Le Premier ministre français, Jean Castex, a délivré un agrément provisoire à Anticor jusqu’au 2 avril. L’ONG de lutte contre la corruption, qui vise son ministre de la Justice, reçoit des dons d’un millionnaire à la soparfi problématique. (Photo: Shutterstock)

Le Premier ministre français, Jean Castex, a délivré un agrément provisoire à Anticor jusqu’au 2 avril. L’ONG de lutte contre la corruption, qui vise son ministre de la Justice, reçoit des dons d’un millionnaire à la soparfi problématique. (Photo: Shutterstock)

L’État français va-t-il finalement délivrer son agrément à Anticor, ONG de lutte contre la corruption et la délinquance financière qui a amené… le ministre de la Justice à la barre de la Cour de justice de la République? La soparfi luxembourgeoise d’un généreux donateur pose un dernier problème.

Selon le site internet d’Anticor, ONG française de lutte contre la corruption, le ministre français de la Justice, Éric Dupont-Moretti, est convoqué ce lundi devant la Cour de justice de la République.

Depuis 2002, pour pouvoir se porter partie civile devant la Justice française lorsqu’elle est informée de dérives et donc contraindre la Justice à se saisir d’une affaire, l’association doit avoir un agrément, habituellement délivré… par le même garde des Sceaux.

Seulement, pour la première fois de son histoire, cet agrément – que seules trois associations de lutte contre la corruption possèdent en France et qui est renouvelé tous les trois ans –, tarde à être délivré. Vu la situation, le Premier ministre Jean Castex a dû se substituer à son ministre dans l’examen de ce renouvellement. Et depuis octobre, il retarde sa décision. .

Où est le problème? L’ONG, qui vit de dons et des cotisations de ses 6.000 membres, doit remplir cinq conditions: cinq années d’existence, lutter contre la corruption, avoir assez de membres, être indépendante et ne pas défendre d’intérêts particuliers, et enfin avoir un fonctionnement régulier et conforme à ses statuts. Sur les trois premières, pas de souci. Mais après de gros soubresauts l’an dernier dans son fonctionnement, l’ONG lancée il y a près de 20 ans présente un autre problème particulier.
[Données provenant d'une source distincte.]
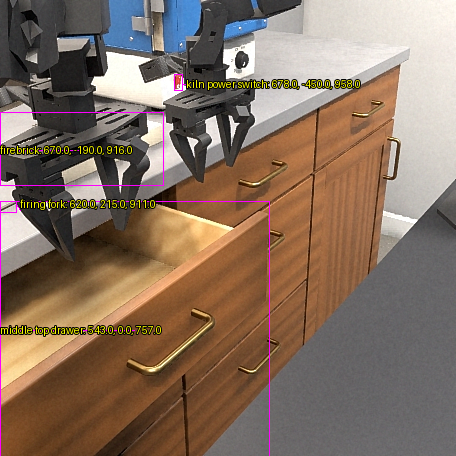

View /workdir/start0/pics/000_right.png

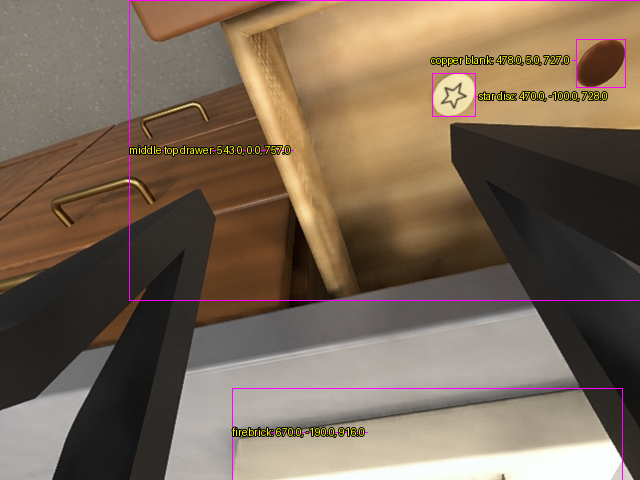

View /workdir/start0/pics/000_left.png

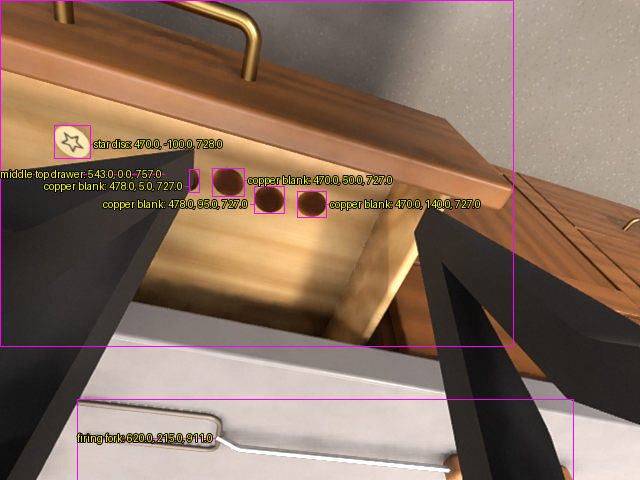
De 5.000 en 2019 à 62.000 euros en 2020

Un mystérieux donateur a augmenté l’intensité de son soutien à l’association, de 5.000 euros par an en 2017 à 5.000 euros par mois l’an dernier, et même 6.000 euros pour novembre et décembre. Qui est-il? Pourquoi finance-t-il de plus en plus l’association? Et l’association respecte-t-elle ses engagements contre les intrusions d’intérêts particuliers dans son propre fonctionnement?

Oui, répond , dans une tribune publiée elle aussi sur le site et reprise par de nombreux médias. Il y souligne que le Premier ministre aurait exigé de connaître le nom des donateurs de l’ONG – une première – alors que la loi impose une confidentialité des données, au nom de laquelle elle refuse de céder à M. Castex depuis des mois.

C’est donc le Journal du dimanche qui s’en est chargé, ce dimanche, sans aller toutefois jusqu’à donner le nom de cet homme d’affaires que de simples recherches – comme celles que les journalistes du Monde ont effectuées dans le cadre des OpenLux – permettent de retrouver.

M. X – appelons-le comme cela, puisque le JDD explique ne pas donner son nom faute de réponses de sa part – est l’actionnaire unique d’une dizaine de sociétés, des Pays-Bas à Londres en passant par Singapour, qu’il contrôle via Alix Venture, une soparfi luxembourgeoise. Ses avoirs se montent à 345 millions d’euros, selon le dernier bilan disponible – celui de 2019.

En dehors de la corruption, Anticor s’est fait le chantre de la lutte contre l’optimisation fiscale, et le bilan des sociétés renseigne sur une organisation au millimètre confiée au Luxembourg à SG Group. Rien d’illégal, mais les activistes dénoncent régulièrement ces montages, qui permettent en outre d’organiser ses activités au niveau mondial… et de réduire ses impôts.

M. X critiquait, la semaine dernière encore, l’action du président français sur un réseau social. A-t-il des intérêts particuliers à donner à Anticor des moyens financiers avec lesquels elle s’en est prise… à deux de ses proches, le ministre de la Justice, mais aussi au président de l’Assemblée nationale, Richard Ferrand, dans une autre histoire? La question taraude le gouvernement et appellera forcément Anticor à se positionner par rapport à ce donateur qui lui a apporté en moyenne 7 à 7,5% de ses ressources chaque année depuis 2017.